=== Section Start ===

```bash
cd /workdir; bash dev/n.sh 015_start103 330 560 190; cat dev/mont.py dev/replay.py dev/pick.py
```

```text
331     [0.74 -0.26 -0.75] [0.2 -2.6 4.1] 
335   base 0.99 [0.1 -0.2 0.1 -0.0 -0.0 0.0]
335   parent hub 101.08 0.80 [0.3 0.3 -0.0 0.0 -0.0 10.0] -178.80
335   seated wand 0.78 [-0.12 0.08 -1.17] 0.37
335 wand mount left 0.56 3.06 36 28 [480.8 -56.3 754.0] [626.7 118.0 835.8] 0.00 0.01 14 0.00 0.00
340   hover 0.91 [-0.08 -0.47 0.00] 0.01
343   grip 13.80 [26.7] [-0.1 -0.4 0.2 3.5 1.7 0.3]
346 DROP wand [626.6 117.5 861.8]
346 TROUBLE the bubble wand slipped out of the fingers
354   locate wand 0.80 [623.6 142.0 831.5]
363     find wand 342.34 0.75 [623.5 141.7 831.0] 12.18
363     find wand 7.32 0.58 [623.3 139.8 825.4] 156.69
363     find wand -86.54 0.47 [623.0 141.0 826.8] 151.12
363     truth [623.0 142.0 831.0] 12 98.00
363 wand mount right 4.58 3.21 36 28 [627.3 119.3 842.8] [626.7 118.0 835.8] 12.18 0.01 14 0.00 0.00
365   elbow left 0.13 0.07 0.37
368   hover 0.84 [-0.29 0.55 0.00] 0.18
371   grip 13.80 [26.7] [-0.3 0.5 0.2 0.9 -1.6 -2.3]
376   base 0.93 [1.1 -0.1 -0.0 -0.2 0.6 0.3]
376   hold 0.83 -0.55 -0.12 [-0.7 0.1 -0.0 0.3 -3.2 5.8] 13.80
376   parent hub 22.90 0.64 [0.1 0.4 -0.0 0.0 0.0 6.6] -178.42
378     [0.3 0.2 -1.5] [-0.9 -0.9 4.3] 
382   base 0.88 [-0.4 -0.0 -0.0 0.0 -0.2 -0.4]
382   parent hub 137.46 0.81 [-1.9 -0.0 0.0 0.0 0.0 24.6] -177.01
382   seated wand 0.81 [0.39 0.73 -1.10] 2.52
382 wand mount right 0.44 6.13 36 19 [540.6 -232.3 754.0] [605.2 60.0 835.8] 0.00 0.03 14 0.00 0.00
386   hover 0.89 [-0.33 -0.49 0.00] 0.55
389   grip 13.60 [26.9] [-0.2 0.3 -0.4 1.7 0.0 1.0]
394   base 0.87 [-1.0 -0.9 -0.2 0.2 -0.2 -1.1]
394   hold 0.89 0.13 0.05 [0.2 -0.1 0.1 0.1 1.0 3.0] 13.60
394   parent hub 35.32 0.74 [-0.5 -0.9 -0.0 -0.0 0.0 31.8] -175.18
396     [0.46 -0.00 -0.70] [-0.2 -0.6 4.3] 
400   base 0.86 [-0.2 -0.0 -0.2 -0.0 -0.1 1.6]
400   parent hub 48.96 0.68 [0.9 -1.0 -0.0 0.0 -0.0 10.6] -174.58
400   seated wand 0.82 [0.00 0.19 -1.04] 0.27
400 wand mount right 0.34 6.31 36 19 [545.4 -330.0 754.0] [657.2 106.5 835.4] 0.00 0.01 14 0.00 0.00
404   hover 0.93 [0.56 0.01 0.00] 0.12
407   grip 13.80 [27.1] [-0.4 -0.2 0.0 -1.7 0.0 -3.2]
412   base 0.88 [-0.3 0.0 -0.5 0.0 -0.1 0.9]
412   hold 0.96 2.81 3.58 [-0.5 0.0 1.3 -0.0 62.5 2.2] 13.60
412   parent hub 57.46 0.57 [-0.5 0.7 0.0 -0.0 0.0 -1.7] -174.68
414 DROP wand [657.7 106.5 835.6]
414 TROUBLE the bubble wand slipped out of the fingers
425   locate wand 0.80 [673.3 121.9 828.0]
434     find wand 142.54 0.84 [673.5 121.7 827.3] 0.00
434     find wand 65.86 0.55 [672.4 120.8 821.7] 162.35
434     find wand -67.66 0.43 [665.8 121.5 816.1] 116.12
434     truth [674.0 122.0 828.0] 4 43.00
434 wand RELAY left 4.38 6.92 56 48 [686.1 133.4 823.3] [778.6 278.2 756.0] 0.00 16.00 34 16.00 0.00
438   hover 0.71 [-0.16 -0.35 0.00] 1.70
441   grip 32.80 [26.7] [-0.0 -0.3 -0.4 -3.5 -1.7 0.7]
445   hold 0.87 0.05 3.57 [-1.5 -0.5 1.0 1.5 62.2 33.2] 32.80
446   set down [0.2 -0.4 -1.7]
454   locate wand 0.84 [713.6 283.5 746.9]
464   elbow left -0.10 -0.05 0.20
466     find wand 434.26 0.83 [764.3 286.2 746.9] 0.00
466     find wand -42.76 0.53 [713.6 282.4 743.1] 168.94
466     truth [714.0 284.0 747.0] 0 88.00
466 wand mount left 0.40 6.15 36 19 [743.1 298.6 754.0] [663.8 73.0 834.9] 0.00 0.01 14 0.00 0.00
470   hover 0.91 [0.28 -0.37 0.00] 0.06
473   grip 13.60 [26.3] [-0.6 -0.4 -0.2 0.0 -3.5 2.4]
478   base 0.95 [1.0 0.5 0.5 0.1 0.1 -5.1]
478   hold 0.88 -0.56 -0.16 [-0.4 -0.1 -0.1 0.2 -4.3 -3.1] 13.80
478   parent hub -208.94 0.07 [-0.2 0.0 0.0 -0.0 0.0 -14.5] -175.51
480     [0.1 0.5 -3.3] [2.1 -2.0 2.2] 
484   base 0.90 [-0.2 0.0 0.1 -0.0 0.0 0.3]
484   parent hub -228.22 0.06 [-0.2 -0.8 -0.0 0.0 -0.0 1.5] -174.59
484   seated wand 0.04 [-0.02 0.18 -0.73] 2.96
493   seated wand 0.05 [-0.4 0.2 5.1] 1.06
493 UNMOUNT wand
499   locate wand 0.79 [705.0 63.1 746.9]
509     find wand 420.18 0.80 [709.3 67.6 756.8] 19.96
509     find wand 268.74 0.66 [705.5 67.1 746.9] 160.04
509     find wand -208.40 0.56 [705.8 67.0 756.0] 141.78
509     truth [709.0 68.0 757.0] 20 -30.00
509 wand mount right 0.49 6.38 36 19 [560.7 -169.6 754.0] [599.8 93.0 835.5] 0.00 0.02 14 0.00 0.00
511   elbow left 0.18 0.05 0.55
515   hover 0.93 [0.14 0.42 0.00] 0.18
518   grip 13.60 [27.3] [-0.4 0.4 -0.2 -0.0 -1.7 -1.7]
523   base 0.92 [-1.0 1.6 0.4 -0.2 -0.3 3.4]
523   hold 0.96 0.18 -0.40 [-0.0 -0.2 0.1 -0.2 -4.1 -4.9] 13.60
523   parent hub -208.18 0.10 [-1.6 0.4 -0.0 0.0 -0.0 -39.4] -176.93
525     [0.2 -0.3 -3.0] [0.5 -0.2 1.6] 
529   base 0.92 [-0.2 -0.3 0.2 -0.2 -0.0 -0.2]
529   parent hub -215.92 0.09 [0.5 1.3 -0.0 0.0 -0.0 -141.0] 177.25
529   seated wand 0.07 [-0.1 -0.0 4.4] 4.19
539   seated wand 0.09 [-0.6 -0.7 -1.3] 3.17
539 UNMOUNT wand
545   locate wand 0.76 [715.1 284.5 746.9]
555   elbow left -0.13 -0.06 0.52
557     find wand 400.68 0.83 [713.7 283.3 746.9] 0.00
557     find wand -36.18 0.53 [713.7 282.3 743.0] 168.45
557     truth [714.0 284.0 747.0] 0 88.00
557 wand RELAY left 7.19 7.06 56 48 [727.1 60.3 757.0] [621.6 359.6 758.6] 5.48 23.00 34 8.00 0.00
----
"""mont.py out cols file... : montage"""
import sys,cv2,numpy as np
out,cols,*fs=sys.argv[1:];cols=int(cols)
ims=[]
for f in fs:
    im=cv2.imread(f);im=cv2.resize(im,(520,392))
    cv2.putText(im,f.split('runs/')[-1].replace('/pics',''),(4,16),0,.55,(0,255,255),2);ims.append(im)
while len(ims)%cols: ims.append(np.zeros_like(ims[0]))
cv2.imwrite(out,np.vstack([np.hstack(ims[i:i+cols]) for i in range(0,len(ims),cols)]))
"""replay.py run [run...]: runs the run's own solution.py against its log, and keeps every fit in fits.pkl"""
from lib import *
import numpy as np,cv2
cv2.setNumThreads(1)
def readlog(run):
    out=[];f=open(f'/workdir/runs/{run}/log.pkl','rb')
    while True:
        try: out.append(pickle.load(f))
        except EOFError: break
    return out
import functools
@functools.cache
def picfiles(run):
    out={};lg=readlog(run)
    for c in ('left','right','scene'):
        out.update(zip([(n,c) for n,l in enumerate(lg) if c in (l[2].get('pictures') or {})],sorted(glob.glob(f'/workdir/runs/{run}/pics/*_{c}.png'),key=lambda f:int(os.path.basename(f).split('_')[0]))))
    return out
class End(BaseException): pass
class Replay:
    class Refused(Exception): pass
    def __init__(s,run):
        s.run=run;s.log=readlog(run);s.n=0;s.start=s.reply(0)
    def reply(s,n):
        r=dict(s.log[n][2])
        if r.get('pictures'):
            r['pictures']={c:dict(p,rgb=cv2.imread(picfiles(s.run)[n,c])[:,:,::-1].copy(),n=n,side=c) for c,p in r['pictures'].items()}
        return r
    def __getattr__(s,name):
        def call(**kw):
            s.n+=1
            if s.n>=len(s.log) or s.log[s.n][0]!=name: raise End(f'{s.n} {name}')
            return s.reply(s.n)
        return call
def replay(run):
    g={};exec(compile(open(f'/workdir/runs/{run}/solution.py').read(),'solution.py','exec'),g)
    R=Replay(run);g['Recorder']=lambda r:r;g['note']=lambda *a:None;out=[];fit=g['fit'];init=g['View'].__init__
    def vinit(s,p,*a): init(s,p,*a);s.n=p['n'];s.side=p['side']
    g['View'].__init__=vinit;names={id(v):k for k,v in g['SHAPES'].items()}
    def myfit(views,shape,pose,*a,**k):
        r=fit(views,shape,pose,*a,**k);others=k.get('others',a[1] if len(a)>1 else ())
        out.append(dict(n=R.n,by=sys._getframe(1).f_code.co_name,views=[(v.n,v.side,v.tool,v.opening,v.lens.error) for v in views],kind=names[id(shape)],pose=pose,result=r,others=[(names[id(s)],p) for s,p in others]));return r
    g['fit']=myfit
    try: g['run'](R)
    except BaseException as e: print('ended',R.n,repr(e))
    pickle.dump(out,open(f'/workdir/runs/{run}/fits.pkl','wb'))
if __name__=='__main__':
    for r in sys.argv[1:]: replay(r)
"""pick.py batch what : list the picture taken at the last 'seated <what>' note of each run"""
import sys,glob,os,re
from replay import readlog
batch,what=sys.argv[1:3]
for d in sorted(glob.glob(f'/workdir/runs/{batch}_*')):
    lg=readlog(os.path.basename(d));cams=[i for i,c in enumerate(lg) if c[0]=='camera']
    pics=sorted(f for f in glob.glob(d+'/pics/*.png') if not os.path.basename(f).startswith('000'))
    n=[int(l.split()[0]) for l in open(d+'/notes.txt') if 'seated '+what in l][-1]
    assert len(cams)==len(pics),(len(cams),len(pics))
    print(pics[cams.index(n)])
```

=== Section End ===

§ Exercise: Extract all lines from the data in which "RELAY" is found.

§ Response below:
434 wand RELAY left 4.38 6.92 56 48 [686.1 133.4 823.3] [778.6 278.2 756.0] 0.00 16.00 34 16.00 0.00
557 wand RELAY left 7.19 7.06 56 48 [727.1 60.3 757.0] [621.6 359.6 758.6] 5.48 23.00 34 8.00 0.00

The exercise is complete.